Peter Kiesewalter is a Canadian arranger and multi-instrumentalist who plays sax, clarinet, keyboard, and accordion.

==Career==
In the 1990s, Kiesewalter was a member of the Ottawa-based bands Fat Man Waving and The Angstones, both diverse bands that blended folk, jazz and pop music influences. He played piano, keyboards, accordion and clarinet with Fat Man Waving, and reeds and accordion with the Angstones. His bandmates in the two bands included Rebecca Campbell (vocals), Fred Guignon (guitar), Ian Mackie (drums and percussion) and James Stephens (bass) in Fat Man Waving, and Mackie, Kurt Walther (guitar), Rob Frayne (saxophone) and John Geggie (bass) in the Angstones.

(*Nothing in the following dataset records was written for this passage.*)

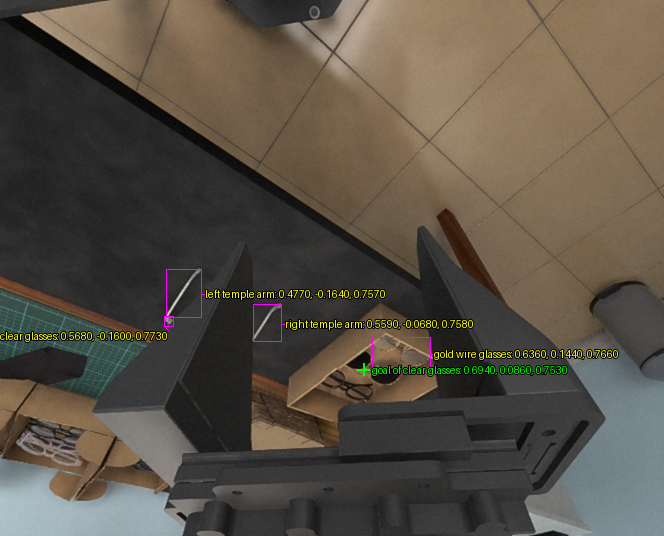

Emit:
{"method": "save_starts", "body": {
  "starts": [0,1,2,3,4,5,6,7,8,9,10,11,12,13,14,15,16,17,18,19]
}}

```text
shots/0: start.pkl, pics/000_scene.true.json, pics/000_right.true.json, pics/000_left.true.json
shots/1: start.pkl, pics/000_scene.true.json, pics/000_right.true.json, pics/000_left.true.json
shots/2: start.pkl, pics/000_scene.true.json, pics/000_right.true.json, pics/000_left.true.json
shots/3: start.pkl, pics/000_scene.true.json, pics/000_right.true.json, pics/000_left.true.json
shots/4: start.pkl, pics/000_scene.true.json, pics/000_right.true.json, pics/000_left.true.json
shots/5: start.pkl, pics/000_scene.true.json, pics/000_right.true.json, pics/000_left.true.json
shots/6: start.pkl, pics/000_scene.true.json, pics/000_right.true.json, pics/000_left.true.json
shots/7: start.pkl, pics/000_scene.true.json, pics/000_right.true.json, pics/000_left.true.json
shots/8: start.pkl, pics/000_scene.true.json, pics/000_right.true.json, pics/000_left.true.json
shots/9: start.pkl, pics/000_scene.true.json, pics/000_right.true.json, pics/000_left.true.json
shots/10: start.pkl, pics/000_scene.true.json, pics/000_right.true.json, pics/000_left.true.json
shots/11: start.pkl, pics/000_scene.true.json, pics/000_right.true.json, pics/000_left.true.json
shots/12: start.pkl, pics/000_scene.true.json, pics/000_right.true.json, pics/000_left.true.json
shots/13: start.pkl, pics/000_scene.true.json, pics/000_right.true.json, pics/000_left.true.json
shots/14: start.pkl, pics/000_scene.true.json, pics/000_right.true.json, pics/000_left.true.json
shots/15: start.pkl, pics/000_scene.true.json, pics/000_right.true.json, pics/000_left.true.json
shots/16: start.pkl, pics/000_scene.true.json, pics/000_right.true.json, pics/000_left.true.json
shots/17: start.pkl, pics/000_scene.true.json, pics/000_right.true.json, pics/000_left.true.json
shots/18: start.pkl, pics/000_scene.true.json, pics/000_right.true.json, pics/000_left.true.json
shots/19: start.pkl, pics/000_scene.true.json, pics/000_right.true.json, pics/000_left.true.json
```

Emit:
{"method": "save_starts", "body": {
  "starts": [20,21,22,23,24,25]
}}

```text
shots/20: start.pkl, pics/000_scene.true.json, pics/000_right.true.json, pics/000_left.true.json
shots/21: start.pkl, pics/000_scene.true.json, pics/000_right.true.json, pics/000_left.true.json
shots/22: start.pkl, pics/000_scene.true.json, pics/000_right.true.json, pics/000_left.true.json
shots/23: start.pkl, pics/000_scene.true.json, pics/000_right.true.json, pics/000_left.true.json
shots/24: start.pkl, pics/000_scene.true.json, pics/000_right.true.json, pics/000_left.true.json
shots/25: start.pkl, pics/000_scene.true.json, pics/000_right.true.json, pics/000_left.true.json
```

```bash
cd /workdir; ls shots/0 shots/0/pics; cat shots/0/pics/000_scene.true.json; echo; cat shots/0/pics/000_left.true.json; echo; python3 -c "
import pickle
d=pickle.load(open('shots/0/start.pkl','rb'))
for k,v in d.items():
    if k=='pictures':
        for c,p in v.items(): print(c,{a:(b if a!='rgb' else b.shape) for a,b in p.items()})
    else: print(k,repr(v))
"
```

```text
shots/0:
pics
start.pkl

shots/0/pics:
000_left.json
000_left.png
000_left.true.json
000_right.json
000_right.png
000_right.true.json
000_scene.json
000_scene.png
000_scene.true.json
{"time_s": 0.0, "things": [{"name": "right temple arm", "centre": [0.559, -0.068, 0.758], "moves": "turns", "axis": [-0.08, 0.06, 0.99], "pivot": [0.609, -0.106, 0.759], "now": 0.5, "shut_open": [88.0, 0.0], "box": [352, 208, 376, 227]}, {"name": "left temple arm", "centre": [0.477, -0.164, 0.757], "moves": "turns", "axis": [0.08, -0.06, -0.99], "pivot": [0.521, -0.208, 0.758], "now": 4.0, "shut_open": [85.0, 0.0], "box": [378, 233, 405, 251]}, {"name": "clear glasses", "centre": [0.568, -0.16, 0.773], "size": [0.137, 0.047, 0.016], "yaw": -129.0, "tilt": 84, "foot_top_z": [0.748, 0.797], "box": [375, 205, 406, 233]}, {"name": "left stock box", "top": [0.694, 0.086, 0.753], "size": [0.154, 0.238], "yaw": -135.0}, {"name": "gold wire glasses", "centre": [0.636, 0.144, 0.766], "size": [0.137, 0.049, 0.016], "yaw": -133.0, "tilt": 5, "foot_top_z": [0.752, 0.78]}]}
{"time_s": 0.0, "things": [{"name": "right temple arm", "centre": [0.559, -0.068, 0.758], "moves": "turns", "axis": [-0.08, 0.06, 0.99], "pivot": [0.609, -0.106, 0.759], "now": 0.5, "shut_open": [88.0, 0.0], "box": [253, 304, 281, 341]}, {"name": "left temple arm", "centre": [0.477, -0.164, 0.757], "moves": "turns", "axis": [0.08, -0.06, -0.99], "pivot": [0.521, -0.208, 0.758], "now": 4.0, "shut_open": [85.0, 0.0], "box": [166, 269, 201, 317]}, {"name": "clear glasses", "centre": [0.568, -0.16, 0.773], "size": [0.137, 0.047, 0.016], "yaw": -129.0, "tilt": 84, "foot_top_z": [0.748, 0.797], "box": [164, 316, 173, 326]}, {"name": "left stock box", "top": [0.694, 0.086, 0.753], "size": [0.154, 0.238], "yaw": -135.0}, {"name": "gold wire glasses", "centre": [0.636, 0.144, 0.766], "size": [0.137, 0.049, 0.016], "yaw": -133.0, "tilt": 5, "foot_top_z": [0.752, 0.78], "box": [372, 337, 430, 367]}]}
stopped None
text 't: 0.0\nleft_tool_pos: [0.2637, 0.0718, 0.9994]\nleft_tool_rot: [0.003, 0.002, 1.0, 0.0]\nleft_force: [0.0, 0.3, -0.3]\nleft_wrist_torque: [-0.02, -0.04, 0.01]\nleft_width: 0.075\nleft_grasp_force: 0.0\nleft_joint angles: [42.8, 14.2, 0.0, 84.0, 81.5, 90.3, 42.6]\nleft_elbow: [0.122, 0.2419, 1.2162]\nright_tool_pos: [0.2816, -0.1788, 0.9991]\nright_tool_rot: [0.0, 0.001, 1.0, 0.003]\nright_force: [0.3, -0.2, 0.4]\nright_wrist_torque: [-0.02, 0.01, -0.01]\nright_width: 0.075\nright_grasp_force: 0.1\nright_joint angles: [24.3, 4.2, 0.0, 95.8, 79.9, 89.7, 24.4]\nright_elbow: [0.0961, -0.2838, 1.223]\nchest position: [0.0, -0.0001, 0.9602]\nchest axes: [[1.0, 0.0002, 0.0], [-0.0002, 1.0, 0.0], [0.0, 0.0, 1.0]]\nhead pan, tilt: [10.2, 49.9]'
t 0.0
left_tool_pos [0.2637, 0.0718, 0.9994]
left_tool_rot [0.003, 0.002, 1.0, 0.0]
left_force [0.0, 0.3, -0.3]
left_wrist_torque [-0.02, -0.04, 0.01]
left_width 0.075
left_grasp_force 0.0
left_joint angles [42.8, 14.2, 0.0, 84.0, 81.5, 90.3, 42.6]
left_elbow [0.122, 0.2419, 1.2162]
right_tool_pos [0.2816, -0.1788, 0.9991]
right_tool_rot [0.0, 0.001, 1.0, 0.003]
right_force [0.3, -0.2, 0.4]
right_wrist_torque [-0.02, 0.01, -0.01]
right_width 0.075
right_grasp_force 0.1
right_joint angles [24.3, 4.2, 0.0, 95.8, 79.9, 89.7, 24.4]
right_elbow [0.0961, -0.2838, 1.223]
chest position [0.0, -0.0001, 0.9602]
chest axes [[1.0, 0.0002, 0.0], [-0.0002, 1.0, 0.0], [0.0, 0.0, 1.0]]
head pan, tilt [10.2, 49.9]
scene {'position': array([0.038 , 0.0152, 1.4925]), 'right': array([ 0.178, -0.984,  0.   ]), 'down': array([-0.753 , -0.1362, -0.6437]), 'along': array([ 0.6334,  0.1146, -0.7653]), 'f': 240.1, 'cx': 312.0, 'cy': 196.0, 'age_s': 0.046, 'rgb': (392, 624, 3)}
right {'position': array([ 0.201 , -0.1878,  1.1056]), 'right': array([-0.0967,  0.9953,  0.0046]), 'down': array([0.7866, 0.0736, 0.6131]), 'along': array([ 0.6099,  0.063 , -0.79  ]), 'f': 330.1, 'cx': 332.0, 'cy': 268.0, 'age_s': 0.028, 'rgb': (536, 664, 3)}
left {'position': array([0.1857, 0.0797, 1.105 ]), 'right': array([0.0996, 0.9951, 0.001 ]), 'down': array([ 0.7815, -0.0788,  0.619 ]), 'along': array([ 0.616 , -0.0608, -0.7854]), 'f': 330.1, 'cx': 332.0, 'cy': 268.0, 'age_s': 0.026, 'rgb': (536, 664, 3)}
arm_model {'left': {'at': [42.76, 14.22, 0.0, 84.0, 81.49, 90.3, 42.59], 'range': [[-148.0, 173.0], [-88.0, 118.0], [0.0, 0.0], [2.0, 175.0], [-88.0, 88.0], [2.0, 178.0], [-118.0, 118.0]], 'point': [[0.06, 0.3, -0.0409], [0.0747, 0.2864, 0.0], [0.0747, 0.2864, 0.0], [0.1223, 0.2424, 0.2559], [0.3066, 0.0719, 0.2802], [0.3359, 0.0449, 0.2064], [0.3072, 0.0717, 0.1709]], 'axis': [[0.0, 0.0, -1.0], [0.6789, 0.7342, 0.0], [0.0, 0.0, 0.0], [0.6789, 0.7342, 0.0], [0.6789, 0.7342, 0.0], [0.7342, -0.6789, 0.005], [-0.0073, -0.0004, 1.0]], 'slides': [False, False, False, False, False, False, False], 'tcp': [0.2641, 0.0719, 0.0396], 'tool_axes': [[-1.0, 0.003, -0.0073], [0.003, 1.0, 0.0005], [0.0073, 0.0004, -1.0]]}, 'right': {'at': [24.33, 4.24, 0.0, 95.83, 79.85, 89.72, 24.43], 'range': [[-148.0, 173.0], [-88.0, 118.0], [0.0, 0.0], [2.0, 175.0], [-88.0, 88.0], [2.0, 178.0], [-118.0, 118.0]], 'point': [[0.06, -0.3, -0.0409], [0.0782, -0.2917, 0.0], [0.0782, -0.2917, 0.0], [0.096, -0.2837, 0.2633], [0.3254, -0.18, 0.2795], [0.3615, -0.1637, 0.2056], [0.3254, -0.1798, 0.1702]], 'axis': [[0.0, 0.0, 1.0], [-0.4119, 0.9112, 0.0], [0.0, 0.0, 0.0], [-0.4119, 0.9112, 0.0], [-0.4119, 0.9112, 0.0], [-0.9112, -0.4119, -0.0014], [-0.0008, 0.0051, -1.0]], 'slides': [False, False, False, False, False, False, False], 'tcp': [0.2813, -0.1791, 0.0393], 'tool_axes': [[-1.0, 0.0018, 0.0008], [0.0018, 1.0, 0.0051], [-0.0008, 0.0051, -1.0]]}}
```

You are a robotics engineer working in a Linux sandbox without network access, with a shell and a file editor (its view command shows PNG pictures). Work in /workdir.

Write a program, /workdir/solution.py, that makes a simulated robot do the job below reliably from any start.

Kiesewalter was a member of the East Village Opera Company (EVOC) from 2004 to 2010, a rock group co-founded by vocalist Tyley Ross and Kiesewalter. AnnMarie Milazzo provided vocals. EVOC included eight other members: two guitarists, a bassist, a percussionist and a string quartet. EVOC's repertoire included primarily operatic and classical pieces that Kiesewalter arranged in rock and other popular music styles. Kiesewalter next formed Brooklyn Rundfunk Orkestrata (BRO) to cover songs from The Sound of Music with the Rodgers and Hammerstein Organization.

Kiesewalter is music director for Jane Siberry. From 2014 to 2019, Kiesewalter was also the music director and conductor for concerts by Jackie Evancho.